Esse curso marcou muito os participantes, deu uma preparação teórica no caso da reforma agrária que eu nunca tive. Ele formou outro especialista que teve muito êxito, o Fernando Pereira Sodero. Fernando era consultor jurídico da secretaria, não tinha nenhuma ligação maior com as questões da terra a não ser trabalhar num órgão de governo ligado à agricultura. Mas, ao fazer o curso, teve uma espécie de estalo. Ele passou a usar todo o conhecimento que tinha como advogado da Secretaria da Agricultura na formulação do que é hoje o direito agrário brasileiro, do qual é considerado pai. Eu acho que, intelectualmente, o maior subproduto do curso foi esse estalo do Sodero, que era um burocrata e se transformou num mestre com uma dezena de livros publicados. Depois se transformou em consultor da FAO (Organização de Alimentação e Agricultura das Nações Unidas), e andou pregando pelo mundo inteiro. Ele também participou do Estatuto da Terra. Os dois advogados que deram um cheiro de terra para o Estatuto foram o Sodero e um outro advogado paulista do Patrimônio Imobiliário, um grande especialista em desapropriações. Foi ele quem fez, no governo Fernando Costa, as grandes desapropriações para instalar as escolas práticas de agricultura em São Paulo, a Faculdade de Medicina de Ribeirão Preto, a USP de Pirassununga, o presídio de Bauru, o presídio de Itapetininga.
Como o senhor viu e participou do momento da destituição do presidente João Goulart e ascensão do grupo do Castelo [Branco] à presidência da República?
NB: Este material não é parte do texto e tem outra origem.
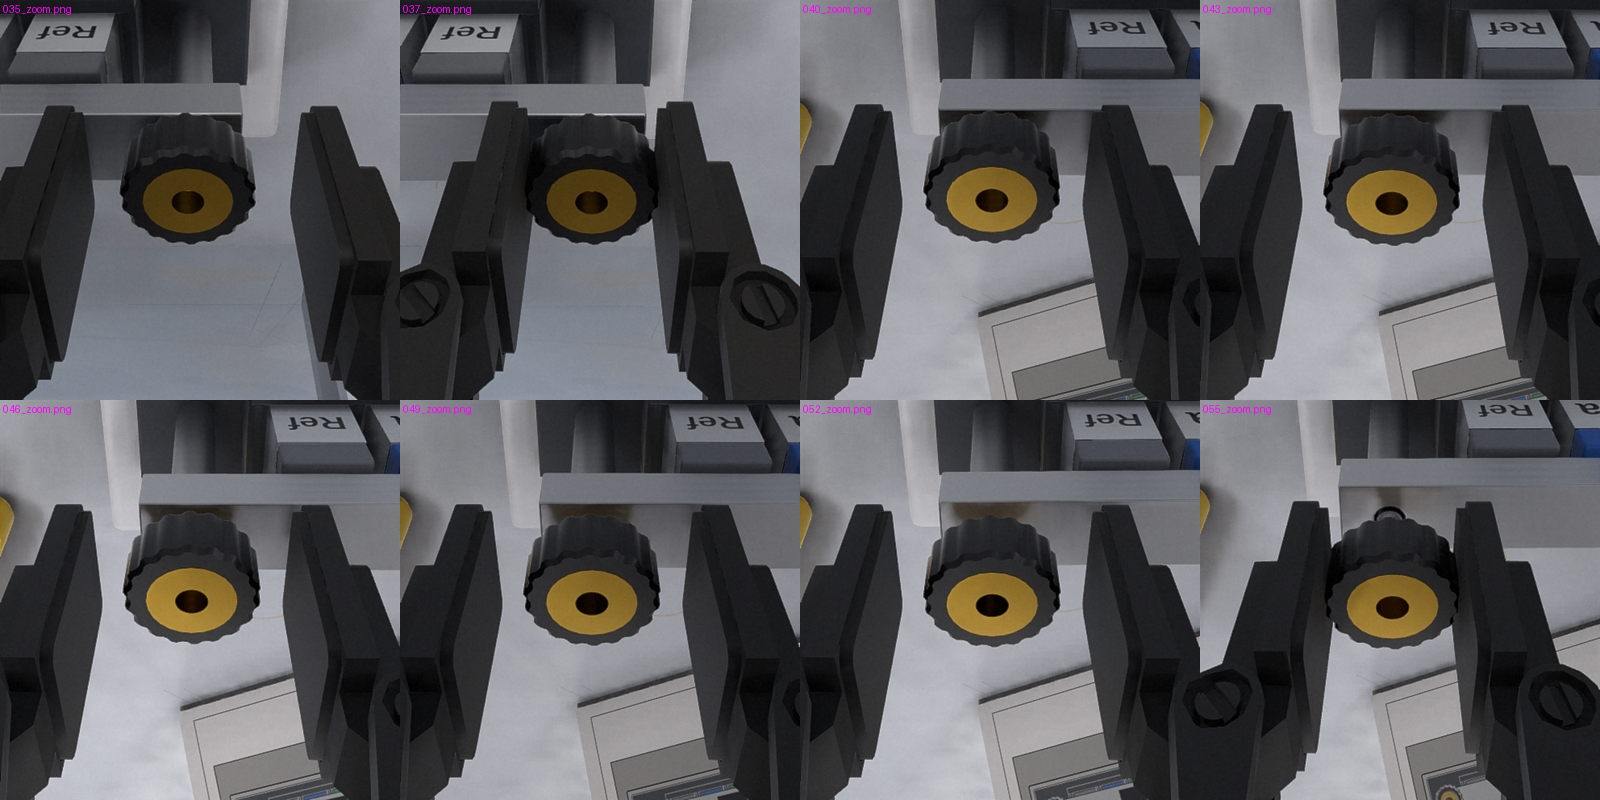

Nós, que tínhamos feito aquele curso, estávamos atentos porque, das reformas de base, a mais badalada era a reforma agrária. Havia o projeto do João Goulart na Câmara, cujo relator era o Plínio de Arruda Sampaio, mas se conhecia pouco sobre sua formulação técnica. Existia um projeto de lei que não chegou a ser explicitado porque dependia da mudança da Constituição para permitir o pagamento das desapropriações em títulos, já que a Constituição da época exigia o pagamento em dinheiro. Mas nós estávamos acompanhando. No dia 31 de março eu vi, me lembro muito bem, minha sala era na avenida Brasil, no prédio mais alto, os tanques descerem. Alguma coisa estava acontecendo. Então, houve um movimento militar no dia 1º, e no dia 9 saiu o primeiro comunicado da Junta, dizendo que a revolução tinha sido feita para acabar com a subversão e realizar as reformas democráticas. O Congresso continuou a funcionar, colocou em tramitação um projeto de reforma agrária chamado Projeto Badra, que era um horror, superconservador. Foi a nossa primeira reação. Nos juntamos para examiná-lo e mandar um telegrama aos generais, dizendo que era um absurdo, um retrocesso. Motivados por essa análise do projeto Badra nós começamos a nos reunir. Surgiu a idéia de preparar um projeto de reforma agrária e mandar para os generais de maneira a provocar ou testar, qualquer coisa. A partir de todo aquele ensinamento que nós tínhamos tido no curso e da experiência que nós tínhamos recolhido começamos a elaborar o projeto. Do grupo, eu era o único a conhecer a experiência de outros países. Viajei para Israel, Espanha, França e Itália; neste último, fiquei muito impressionado com os resultados concretos e políticos alcançados pela reforma agrária.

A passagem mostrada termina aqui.